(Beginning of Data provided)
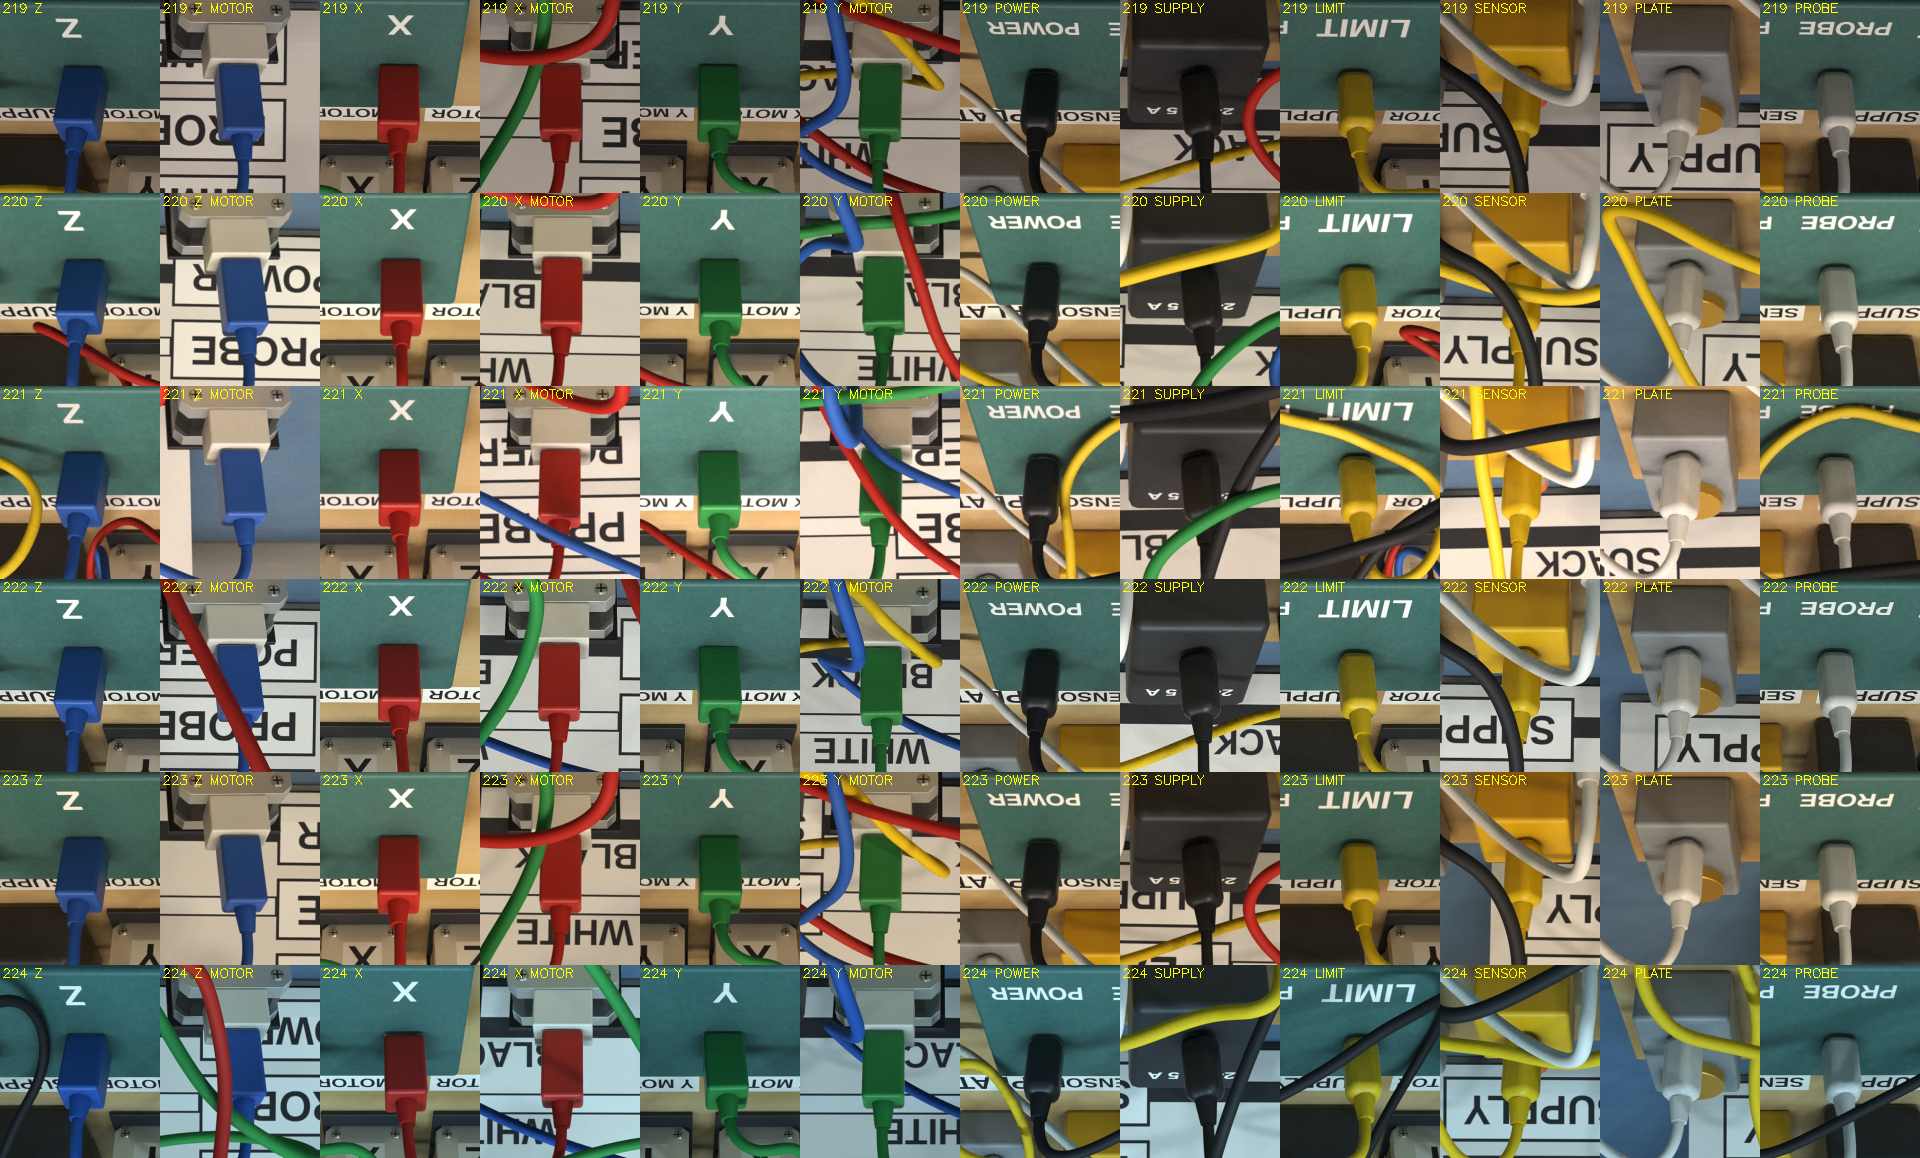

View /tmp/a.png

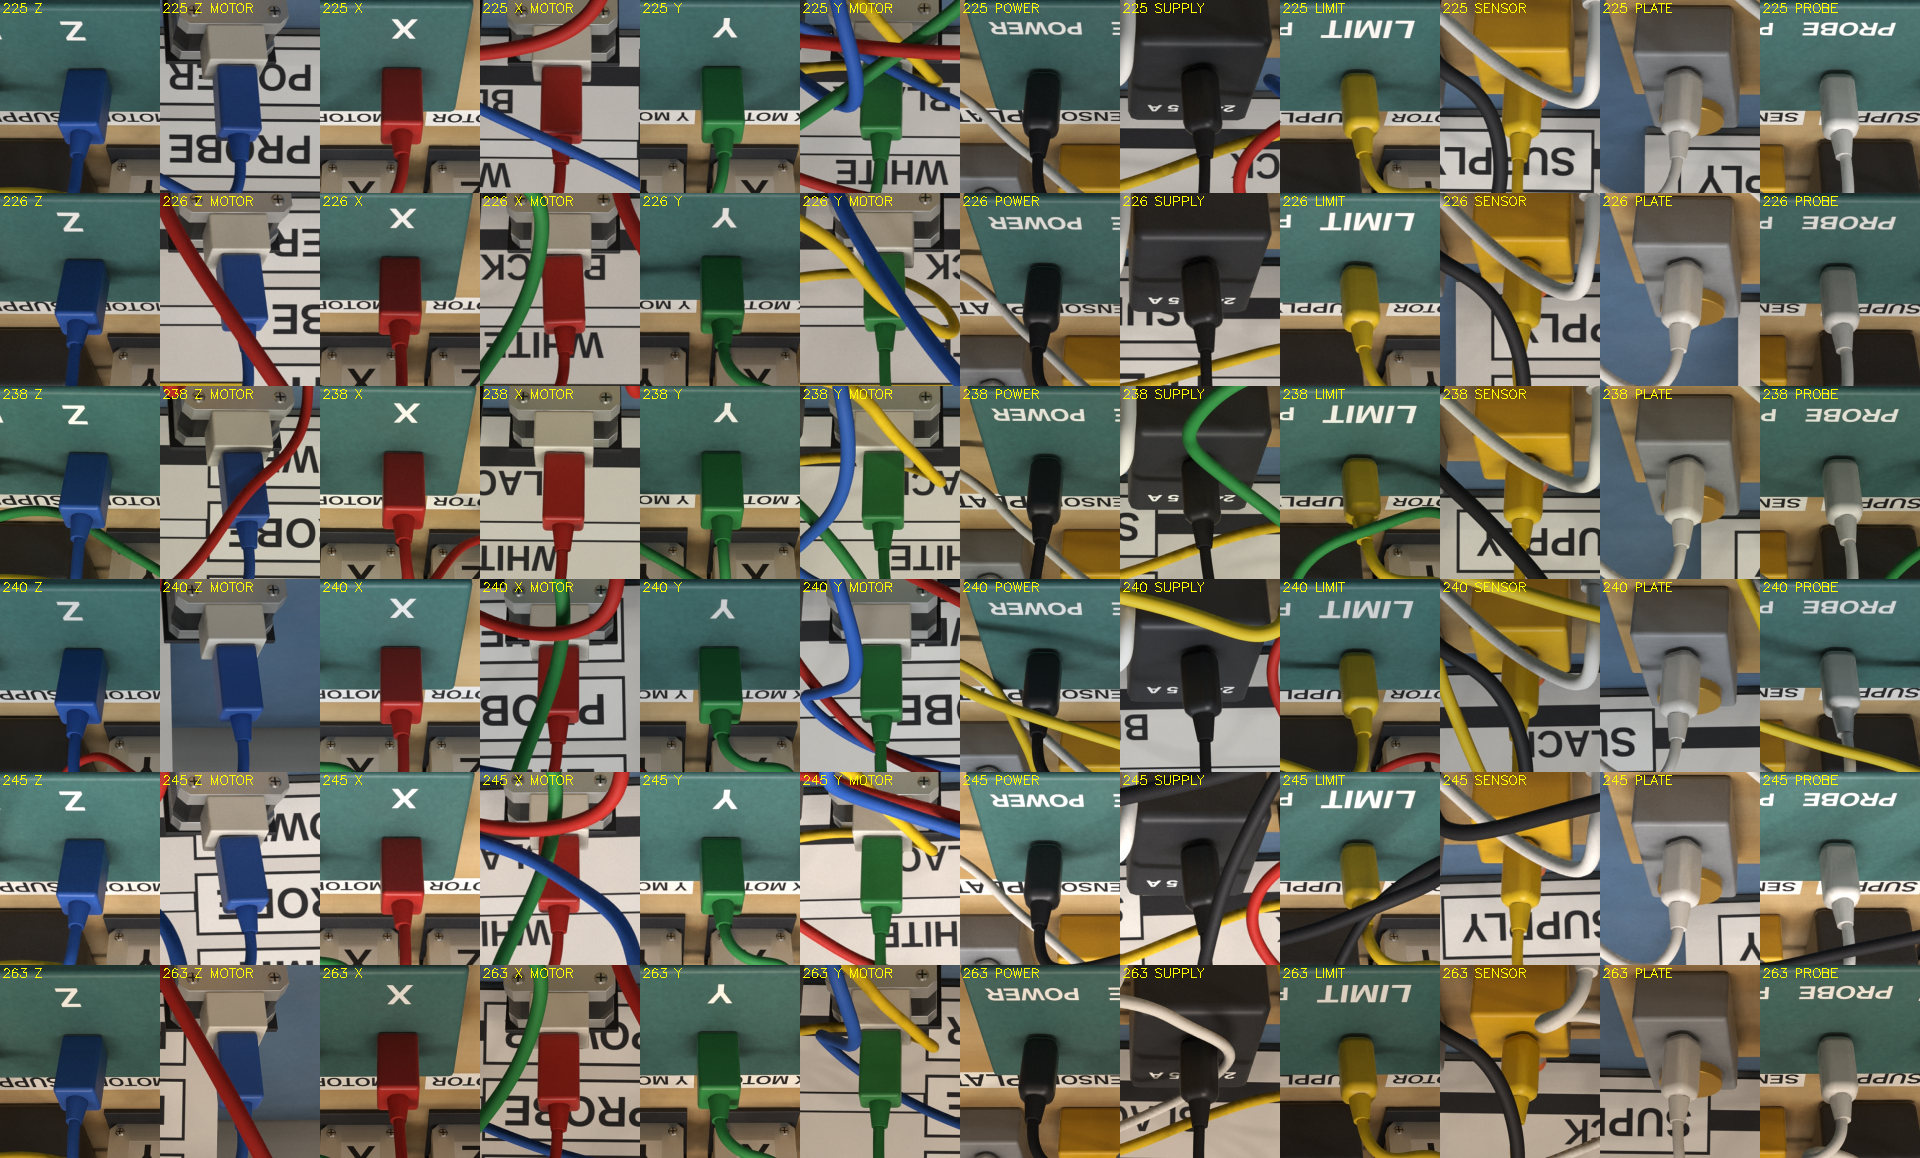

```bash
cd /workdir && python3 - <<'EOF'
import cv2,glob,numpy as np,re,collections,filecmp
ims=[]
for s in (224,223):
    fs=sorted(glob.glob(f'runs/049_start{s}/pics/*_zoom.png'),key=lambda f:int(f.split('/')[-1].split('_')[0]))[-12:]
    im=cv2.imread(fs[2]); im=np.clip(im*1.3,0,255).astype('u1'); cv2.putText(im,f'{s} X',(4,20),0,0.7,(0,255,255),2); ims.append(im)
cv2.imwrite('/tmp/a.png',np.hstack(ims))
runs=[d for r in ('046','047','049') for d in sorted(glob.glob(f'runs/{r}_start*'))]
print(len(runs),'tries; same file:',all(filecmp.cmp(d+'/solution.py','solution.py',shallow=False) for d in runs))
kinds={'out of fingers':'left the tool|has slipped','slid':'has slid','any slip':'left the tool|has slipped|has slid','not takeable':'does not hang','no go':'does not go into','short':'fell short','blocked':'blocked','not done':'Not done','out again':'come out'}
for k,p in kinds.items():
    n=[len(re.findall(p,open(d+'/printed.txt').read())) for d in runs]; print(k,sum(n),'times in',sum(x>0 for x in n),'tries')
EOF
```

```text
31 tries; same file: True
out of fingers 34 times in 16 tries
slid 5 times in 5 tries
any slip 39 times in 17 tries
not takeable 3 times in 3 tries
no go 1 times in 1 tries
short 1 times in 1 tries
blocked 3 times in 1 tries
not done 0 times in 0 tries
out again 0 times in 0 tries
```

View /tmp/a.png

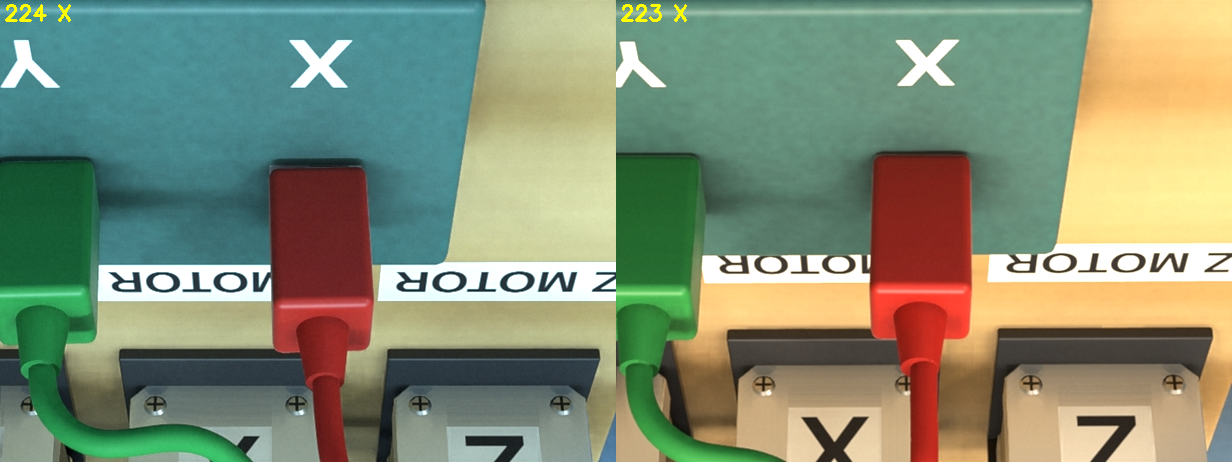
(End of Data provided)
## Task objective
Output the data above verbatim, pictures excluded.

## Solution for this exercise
View /tmp/a.png


```bash
cd /workdir && python3 - <<'EOF'
import cv2,glob,numpy as np,re,collections,filecmp
ims=[]
for s in (224,223):
    fs=sorted(glob.glob(f'runs/049_start{s}/pics/*_zoom.png'),key=lambda f:int(f.split('/')[-1].split('_')[0]))[-12:]
    im=cv2.imread(fs[2]); im=np.clip(im*1.3,0,255).astype('u1'); cv2.putText(im,f'{s} X',(4,20),0,0.7,(0,255,255),2); ims.append(im)
cv2.imwrite('/tmp/a.png',np.hstack(ims))
runs=[d for r in ('046','047','049') for d in sorted(glob.glob(f'runs/{r}_start*'))]
print(len(runs),'tries; same file:',all(filecmp.cmp(d+'/solution.py','solution.py',shallow=False) for d in runs))
kinds={'out of fingers':'left the tool|has slipped','slid':'has slid','any slip':'left the tool|has slipped|has slid','not takeable':'does not hang','no go':'does not go into','short':'fell short','blocked':'blocked','not done':'Not done','out again':'come out'}
for k,p in kinds.items():
    n=[len(re.findall(p,open(d+'/printed.txt').read())) for d in runs]; print(k,sum(n),'times in',sum(x>0 for x in n),'tries')
EOF
```

```text
31 tries; same file: True
out of fingers 34 times in 16 tries
slid 5 times in 5 tries
any slip 39 times in 17 tries
not takeable 3 times in 3 tries
no go 1 times in 1 tries
short 1 times in 1 tries
blocked 3 times in 1 tries
not done 0 times in 0 tries
out again 0 times in 0 tries
```

View /tmp/a.png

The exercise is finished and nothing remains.